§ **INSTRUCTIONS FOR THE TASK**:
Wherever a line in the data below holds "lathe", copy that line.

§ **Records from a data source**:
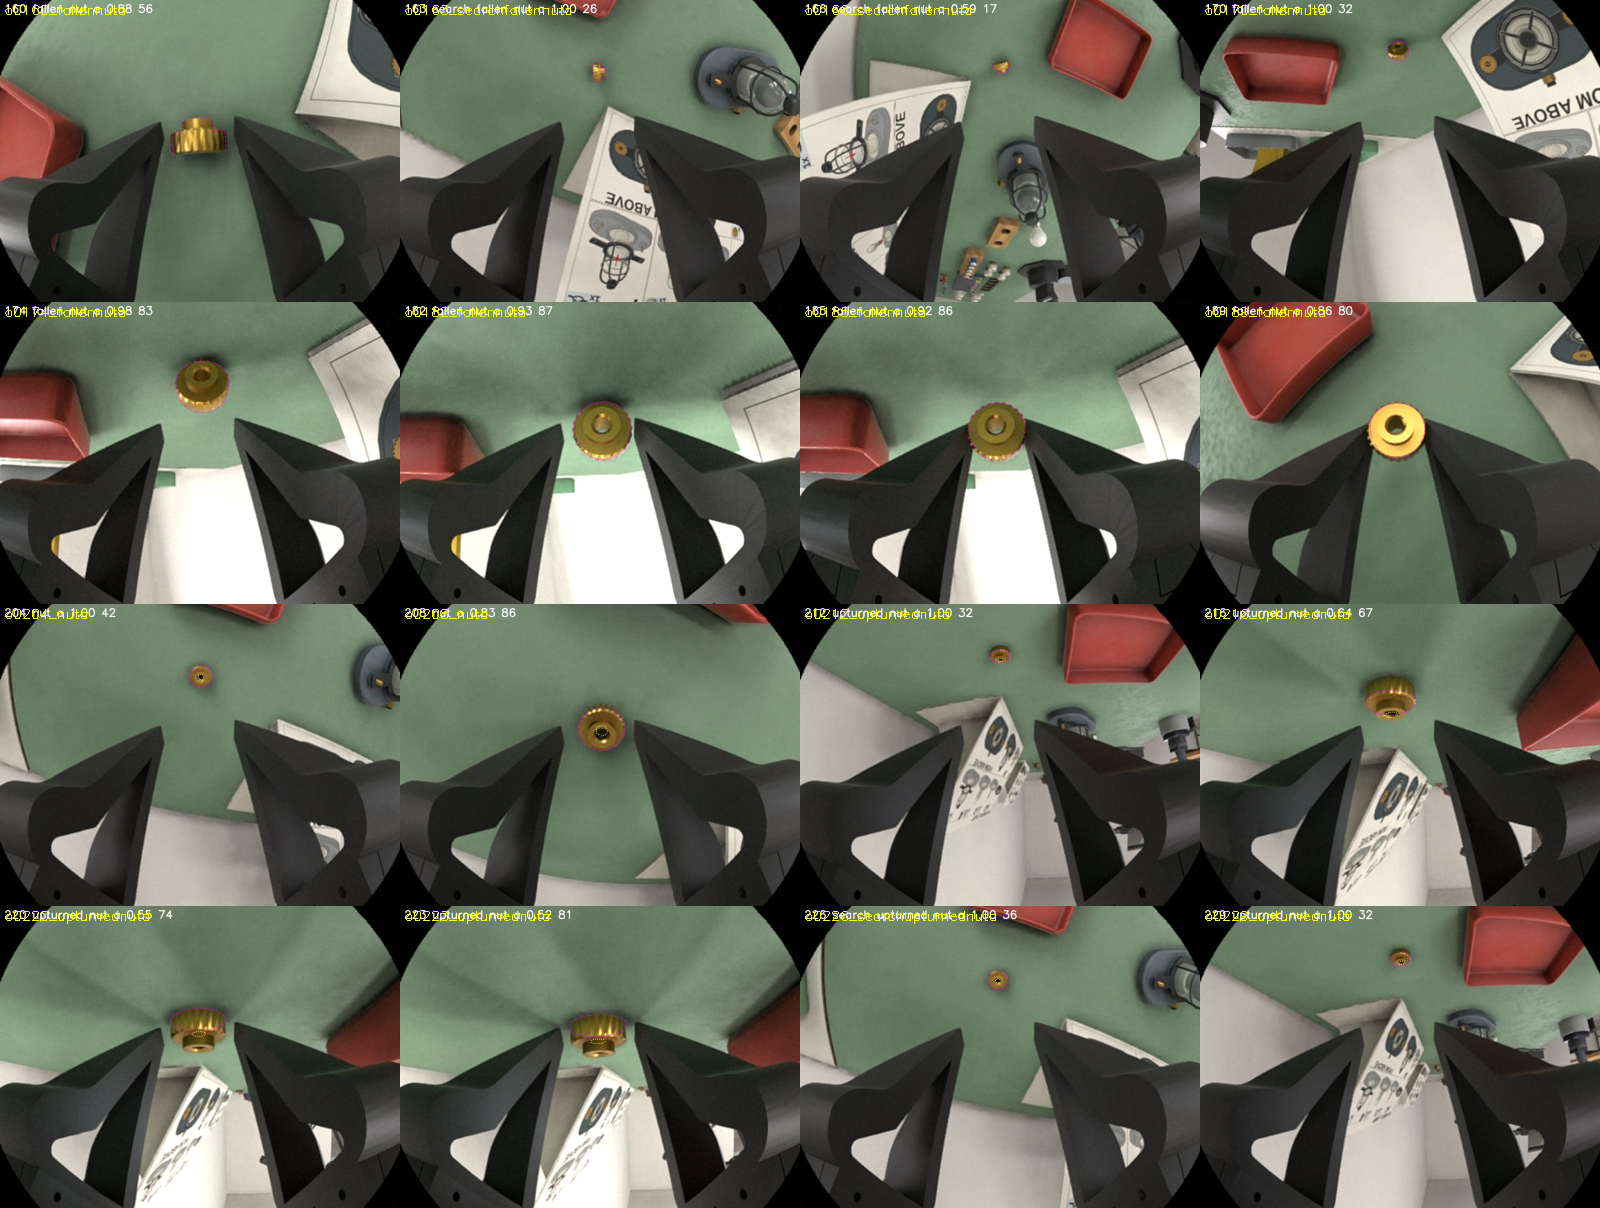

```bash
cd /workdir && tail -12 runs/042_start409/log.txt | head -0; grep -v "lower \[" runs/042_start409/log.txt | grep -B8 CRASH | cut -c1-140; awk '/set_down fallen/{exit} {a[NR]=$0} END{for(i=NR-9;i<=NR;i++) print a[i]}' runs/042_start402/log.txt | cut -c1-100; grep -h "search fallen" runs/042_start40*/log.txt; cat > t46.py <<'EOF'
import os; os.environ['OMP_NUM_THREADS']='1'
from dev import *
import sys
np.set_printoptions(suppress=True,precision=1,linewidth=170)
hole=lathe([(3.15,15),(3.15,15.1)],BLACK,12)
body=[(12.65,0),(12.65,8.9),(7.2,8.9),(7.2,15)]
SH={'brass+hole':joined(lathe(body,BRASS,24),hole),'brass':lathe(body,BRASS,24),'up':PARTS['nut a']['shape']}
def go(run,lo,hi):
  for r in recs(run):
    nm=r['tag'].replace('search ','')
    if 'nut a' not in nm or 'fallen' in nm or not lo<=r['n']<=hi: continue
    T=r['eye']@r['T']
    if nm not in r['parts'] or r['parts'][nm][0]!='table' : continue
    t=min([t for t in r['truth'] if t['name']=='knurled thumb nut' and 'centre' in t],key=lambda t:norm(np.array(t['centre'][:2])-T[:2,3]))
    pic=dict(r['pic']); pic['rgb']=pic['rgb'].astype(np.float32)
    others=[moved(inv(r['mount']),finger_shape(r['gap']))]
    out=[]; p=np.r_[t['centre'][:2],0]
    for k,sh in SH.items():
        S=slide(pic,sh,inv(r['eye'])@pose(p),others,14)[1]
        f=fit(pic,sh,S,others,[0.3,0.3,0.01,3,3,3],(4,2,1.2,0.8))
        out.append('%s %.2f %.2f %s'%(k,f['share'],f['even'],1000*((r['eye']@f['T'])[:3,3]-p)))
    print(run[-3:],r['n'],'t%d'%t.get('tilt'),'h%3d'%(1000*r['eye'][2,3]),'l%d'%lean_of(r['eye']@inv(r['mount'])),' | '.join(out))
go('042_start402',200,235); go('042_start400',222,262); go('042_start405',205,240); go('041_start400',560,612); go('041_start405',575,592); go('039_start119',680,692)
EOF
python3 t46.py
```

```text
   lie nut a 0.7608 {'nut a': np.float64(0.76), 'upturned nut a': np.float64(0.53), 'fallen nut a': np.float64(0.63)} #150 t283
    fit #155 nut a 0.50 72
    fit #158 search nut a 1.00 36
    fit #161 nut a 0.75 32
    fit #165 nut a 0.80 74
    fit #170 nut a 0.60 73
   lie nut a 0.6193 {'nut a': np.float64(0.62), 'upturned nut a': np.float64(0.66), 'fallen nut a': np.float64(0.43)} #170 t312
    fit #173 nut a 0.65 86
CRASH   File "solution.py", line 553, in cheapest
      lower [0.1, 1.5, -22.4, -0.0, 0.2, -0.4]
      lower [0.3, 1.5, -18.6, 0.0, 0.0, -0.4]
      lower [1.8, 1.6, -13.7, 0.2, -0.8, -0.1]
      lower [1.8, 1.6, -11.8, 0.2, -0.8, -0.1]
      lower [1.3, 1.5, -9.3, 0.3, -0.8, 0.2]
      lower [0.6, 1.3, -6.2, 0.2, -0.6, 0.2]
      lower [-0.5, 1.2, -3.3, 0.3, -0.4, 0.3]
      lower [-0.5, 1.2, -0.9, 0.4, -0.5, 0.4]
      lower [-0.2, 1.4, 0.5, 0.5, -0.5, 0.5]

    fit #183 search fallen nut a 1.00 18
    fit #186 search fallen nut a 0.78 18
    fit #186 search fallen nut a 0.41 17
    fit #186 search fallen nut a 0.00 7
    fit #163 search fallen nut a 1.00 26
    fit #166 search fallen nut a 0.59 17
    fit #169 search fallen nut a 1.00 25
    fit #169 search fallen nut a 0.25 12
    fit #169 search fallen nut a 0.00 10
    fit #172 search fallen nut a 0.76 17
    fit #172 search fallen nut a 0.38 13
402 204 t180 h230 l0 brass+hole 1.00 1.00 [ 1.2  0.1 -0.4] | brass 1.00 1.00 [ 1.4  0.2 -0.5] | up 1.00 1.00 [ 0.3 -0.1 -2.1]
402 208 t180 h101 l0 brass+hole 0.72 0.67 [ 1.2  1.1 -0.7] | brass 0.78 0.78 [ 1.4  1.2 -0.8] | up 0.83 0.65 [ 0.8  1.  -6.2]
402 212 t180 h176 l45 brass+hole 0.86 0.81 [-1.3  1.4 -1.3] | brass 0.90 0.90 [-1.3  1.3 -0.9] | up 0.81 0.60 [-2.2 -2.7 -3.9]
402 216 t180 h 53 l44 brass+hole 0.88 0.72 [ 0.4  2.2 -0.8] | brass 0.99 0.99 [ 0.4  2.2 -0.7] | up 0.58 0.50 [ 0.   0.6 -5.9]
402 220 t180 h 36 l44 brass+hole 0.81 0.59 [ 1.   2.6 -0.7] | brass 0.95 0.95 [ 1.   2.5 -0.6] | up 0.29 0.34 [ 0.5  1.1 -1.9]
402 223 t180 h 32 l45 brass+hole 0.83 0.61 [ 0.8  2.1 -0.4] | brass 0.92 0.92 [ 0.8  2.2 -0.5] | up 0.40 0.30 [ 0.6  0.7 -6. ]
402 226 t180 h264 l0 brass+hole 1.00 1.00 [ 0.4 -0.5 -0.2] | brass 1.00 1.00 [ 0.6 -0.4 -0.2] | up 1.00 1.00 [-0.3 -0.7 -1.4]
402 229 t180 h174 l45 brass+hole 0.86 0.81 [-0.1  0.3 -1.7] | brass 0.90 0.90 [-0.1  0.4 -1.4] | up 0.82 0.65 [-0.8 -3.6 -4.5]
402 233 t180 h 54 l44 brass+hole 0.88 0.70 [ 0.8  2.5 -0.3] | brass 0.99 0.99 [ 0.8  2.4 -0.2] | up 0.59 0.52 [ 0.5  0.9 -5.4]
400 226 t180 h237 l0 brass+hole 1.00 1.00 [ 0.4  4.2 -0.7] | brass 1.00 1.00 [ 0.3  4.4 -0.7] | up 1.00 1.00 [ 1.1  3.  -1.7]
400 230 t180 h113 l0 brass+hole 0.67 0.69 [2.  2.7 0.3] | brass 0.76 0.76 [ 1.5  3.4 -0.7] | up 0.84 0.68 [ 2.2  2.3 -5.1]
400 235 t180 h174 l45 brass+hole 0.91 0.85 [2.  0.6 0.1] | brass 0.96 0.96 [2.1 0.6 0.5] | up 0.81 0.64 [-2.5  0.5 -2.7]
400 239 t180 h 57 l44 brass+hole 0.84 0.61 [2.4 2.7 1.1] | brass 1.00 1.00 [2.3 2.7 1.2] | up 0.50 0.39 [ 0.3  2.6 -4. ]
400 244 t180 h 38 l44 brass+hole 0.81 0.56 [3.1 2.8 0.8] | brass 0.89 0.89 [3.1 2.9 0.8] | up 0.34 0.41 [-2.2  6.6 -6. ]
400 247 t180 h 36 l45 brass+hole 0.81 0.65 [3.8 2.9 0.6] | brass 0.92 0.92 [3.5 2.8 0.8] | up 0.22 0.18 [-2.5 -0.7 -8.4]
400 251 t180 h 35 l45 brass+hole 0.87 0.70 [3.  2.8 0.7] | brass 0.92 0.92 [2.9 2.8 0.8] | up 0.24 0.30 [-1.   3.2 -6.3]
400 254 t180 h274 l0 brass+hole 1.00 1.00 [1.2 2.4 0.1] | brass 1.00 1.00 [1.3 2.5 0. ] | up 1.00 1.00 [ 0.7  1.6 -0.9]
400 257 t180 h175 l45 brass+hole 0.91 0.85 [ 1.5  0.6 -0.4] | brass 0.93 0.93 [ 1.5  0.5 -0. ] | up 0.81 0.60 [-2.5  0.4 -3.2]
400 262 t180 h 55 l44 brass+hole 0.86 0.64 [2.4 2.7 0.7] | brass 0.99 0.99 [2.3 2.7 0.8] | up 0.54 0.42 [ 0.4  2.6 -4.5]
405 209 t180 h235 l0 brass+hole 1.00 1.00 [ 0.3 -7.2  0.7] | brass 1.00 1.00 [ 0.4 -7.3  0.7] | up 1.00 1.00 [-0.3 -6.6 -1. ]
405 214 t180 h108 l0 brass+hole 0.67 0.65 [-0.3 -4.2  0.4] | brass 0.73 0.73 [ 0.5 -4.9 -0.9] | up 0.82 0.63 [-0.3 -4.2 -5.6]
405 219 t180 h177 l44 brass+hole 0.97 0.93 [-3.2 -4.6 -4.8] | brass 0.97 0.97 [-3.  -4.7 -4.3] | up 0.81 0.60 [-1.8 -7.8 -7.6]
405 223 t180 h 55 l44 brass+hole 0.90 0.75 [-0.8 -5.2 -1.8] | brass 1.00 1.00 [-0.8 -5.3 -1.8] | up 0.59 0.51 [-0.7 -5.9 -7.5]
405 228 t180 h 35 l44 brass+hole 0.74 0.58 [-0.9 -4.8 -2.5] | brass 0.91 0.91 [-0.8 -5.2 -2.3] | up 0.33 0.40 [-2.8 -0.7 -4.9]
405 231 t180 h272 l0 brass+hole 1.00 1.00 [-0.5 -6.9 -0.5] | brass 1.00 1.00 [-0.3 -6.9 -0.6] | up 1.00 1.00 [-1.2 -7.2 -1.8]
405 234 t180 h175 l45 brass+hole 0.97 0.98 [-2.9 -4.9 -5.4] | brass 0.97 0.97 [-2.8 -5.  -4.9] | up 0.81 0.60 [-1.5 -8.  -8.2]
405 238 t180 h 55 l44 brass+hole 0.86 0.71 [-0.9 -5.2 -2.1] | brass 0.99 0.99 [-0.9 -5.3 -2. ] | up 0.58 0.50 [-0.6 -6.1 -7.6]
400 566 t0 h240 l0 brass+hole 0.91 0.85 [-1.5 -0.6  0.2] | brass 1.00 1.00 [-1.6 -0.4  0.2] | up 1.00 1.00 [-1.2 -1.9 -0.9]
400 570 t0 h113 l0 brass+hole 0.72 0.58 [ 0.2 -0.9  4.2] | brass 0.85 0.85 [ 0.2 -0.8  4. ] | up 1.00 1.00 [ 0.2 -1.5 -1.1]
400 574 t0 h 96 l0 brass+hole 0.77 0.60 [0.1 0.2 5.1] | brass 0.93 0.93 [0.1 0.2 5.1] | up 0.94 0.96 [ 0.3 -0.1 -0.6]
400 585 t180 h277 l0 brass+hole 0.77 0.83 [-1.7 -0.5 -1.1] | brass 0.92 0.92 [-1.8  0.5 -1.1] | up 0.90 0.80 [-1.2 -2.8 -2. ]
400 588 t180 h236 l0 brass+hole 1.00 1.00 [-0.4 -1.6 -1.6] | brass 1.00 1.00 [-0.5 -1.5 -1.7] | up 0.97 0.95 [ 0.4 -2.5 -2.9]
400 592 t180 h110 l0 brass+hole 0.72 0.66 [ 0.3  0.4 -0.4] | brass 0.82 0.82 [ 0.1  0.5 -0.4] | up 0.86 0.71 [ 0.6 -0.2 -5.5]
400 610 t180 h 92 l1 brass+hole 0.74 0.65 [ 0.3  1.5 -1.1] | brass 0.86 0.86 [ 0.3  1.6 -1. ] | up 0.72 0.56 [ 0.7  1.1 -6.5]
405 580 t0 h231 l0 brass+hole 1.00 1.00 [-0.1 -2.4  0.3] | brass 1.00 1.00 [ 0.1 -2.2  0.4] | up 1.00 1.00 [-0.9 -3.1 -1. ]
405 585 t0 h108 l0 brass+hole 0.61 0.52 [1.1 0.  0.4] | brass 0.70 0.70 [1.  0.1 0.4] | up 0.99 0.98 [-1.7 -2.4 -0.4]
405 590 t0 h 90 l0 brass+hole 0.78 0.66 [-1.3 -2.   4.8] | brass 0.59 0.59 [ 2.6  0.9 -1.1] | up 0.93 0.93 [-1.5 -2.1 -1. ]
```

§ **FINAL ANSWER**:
hole=lathe([(3.15,15),(3.15,15.1)],BLACK,12)
SH={'brass+hole':joined(lathe(body,BRASS,24),hole),'brass':lathe(body,BRASS,24),'up':PARTS['nut a']['shape']}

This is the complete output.